Susan note: I now quadruple the recipe and we make pizza for dinner and then the rest can sit on the counter until the morning or early afternoon and my husband makes what is left into bread.
To 4 X the recipe follow the recipe below. We do this twice in 2 large bowls:
12 cups of Flour-aerate flour before measuring. That means you need to stir it up because it has settled, for about 2 minutes.
1 teaspoon of yeast
4 teaspoons of salt
4 Tablespoons of Olive oil.
8 cups of warm water.
Follow Jenny can cook’s instructions above after your dough has risen from three hours to two days. We add raisins and walnuts, 1 to 11/2 cup each of raisins and walnuts to each large bowl after it has risen and we are ready . We realized the walnuts don’t have to be chopped before because we use an electric knife to cut the bread, so the walnuts get cut in that process.
The end. Feast and enjoy!
People these days are on low carb diets, so bread which is a starch, and thus a carbohydrate, is out.
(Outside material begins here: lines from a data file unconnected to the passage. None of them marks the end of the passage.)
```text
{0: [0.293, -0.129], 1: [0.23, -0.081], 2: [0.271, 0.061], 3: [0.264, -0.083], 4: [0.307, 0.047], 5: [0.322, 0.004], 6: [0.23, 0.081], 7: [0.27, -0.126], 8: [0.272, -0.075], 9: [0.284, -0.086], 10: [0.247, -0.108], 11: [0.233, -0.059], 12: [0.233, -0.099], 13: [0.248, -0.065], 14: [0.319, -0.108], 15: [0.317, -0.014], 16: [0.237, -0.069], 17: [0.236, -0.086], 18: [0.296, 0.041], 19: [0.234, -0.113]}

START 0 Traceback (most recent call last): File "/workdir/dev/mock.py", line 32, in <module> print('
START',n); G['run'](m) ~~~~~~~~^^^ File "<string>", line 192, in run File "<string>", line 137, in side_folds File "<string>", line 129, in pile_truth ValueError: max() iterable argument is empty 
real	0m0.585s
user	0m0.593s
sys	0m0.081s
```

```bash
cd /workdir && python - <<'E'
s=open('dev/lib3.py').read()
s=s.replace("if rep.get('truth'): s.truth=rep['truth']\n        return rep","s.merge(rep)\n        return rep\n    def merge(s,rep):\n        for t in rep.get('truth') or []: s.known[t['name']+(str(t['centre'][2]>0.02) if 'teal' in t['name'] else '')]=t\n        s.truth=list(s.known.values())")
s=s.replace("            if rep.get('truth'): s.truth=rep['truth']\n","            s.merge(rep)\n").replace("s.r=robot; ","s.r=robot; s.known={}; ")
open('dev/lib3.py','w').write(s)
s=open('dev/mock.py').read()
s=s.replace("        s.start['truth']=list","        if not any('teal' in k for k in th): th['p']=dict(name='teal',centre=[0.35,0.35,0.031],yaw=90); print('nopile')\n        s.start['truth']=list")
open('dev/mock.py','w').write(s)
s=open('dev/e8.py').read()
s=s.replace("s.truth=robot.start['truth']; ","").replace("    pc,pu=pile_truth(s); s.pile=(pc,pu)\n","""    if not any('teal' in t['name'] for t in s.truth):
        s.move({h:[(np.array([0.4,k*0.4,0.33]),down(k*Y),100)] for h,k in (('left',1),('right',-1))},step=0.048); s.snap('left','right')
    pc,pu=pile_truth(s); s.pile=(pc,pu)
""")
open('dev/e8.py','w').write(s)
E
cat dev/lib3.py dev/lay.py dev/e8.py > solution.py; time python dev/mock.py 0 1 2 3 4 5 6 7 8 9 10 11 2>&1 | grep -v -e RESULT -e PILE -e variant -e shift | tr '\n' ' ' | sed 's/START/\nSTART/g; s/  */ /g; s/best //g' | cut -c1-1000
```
Bread is taboo, because it has been deprived of all of its nutrients, which turns it into a simple carb. I like to eat complex carbs, which whole grain bread is one, because they take longer to digest and offer a stable source of energy. In section 89 of the Doctrine and Covenants it says:
14 All agrain is ordained for the use of man and of beasts, to be the staff of life, not only for man but for the beasts of the field, and the fowls of heaven, and all wild animals that run or creep on the earth;
Grain, which bread comes from, is supposed to be the main part of our diet! My children used to love Grandma Sycamore’s white bread. That stripped down version of what is supposed to be the staff of life, would never be something we could live off of. This crusty loaf that we have made through this year, has filled our home with mouth-watering smells, kept us full for three to four hours after eating two delicious slices and also can be made, by rolling its dough out thinly, into delicious pizza. I can eat it with or without our homemade peach jam, never butter for me, and it acts as a protein bar, when toasted.
I love what Michael Pollan says about what we are supposed to eat. “Eat anything you want, just cook it yourself”. As we try to stay healthy, despite being surrounded everywhere by food that isn’t good for us, this simple loaf made with an ancient grain, does the trick.